La récente conquête de Ramadi par le groupe Etat islamique éloigne encore plus aux yeux d’Abou Yasser la perspective d’une libération de Mossoul, sa ville et la première d’Irak à être tombée aux mains des jihadistes il y a un an. La reprise de Mossoul, le chef-lieu de la province de Ninive, est présentée comme l’objectif prioritaire et l’apogée de la contre-offensive antijihadiste en cours en Irak. Mais les habitants de la grande métropole du nord craignent que ce moment n’arrive jamais. «Nous avons été choqués d’apprendre que l’EI avait conquis Ramadi», témoigne Abou Yasser, préférant ne pas dévoiler son nom complet. La chute de Ramadi a douché les espoirs nés de la reprise de la ville de Tikrit à la fin mars. Le gouvernement avait alors promis une opération pour libérer la province d’Al-Anbar (ouest) mais ce sont au contraire les jihadistes qui ont renforcé leur emprise sur cette région proche de la Syrie. «Nous pensions cela impossible car le gouvernement et les tribus de Ramadi étaient censés travailler ensemble», explique Abou Yasser, commerçant de 44 ans, qui doute qu’il y ait aujourd’hui une «véritable volonté politique» de libérer Mossoul.
Offensive repoussée
L’offensive sur Mossoul a de fait été annoncée à plusieurs reprises depuis la chute de la ville le 10 juin. Elle devait d’abord être lancée vers la fin 2014, puis a été repoussée à avril-mai et ensuite à la fin 2015. Les responsables semblent aujourd’hui plus prudents et l’opération ne semble même plus envisagée. «Elle va être indéfiniment repoussée», estime Ayham Kamel, directeur pour le Moyen-Orient et l’Afrique du Nord au Eurasia Group. «Mossoul est une trop grande ville pour garantir un succès à court terme», selon lui. La bataille de Tikrit, dont la superficie ne représente environ que 10% de celle de Mossoul, a été facilitée par le fait qu’une grande partie de ses 200.000 habitants avaient quitté la ville.

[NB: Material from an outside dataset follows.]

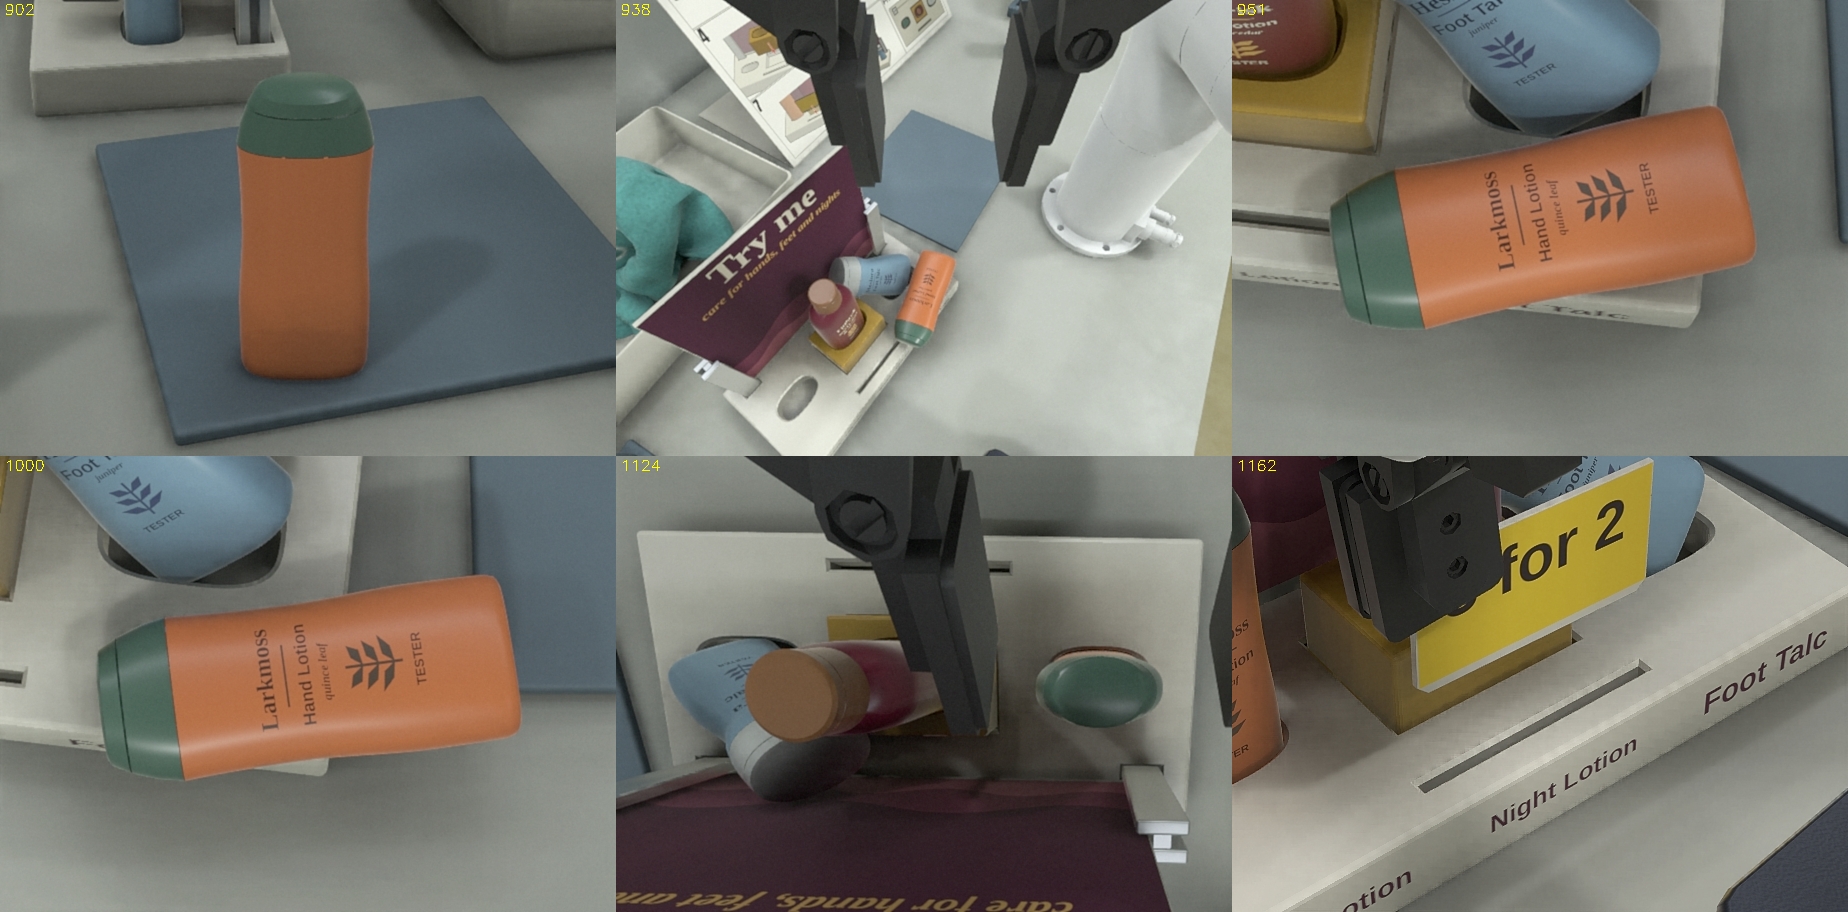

Or à Mossoul, près de la moitié des deux millions de personnes y habitant avec l’offensive de l’EI y est restée, selon les estimations. Les habitants actuels ne peuvent pas la quitter sans s’engager à y revenir dans des délais impartis. S’ils désobéissent, leur maison ou leur voiture peut être saisie. La population majoritairement sunnite de Mossoul avait trouvé un répit appréciable après l’arrivée des jihadistes qui avait fait fuir les policiers chiites décriés pour leurs exactions. Mais depuis un an, les habitants ont découvert les méthodes de l’EI et assisté à des décapitations en public, des lapidations et des crucifixions, et beaucoup craignent pour leur sort. «Dans ma rue, il y a peut-être 50 maisons. Seule une famille soutient Daech (acronyme arabe pour l’EI)», assure un habitant s’exprimant sous le couvert de l’anonymat. «Mais nous avons peur de parler, même avec des amis. Nous avons peur d’être nous-mêmes (…) C’est uniquement quand nous nous enfermons chez nous en famille que nous pouvons dire ce que nous voulons».
«Situation meilleure»
Une série d’attaques à petite échelle à la fin 2014 avait laissé envisager un soulèvement de la population contre l’EI, mais cela n’a pas eu lieu. Entre-temps, le contexte national est resté problématique. Les forces kurdes ont montré peu d’intérêt à participer à une bataille qu’ils ne voient pas comme la leur, les troupes irakiennes demeurent insuffisamment formées pour assurer la victoire, et le recours aux milices chiites pour libérér Mossoul serait controversé. Les habitants «ont peur de Daech mais aussi de ceux qui viendront libérer Mossoul de Daech», souligne Salim al-Joubouri, président du Parlement et dignitaire sunnite.
Ils «doivent d’abord être persuadés que les forces venues les libérer leur offriront une situation meilleure que celle qu’ils vivent actuellement», explique-il à l’AFP. Reprise il y a plus de deux mois par les forces gouvernementales soutenues par des milices chiites, Tikrit est ainsi toujours une ville fantôme dont les habitants ont peur de revenir ou auxquels on a interdit de le faire.
A Mossoul, qui vit dans l’isolement, le temps passe lentement et les ressources se raréfient. «J’ai utilisé tout mon argent, emprunté à qui j’ai pu et vendu l’or de mon épouse. Je croule sous les dettes», explique l’habitant s’exprimant anonymement. «De nombreux habitants se sont débrouillés pour tenir un an, l’espoir leur a donné patience. Mais un an de plus ? Je ne sais pas».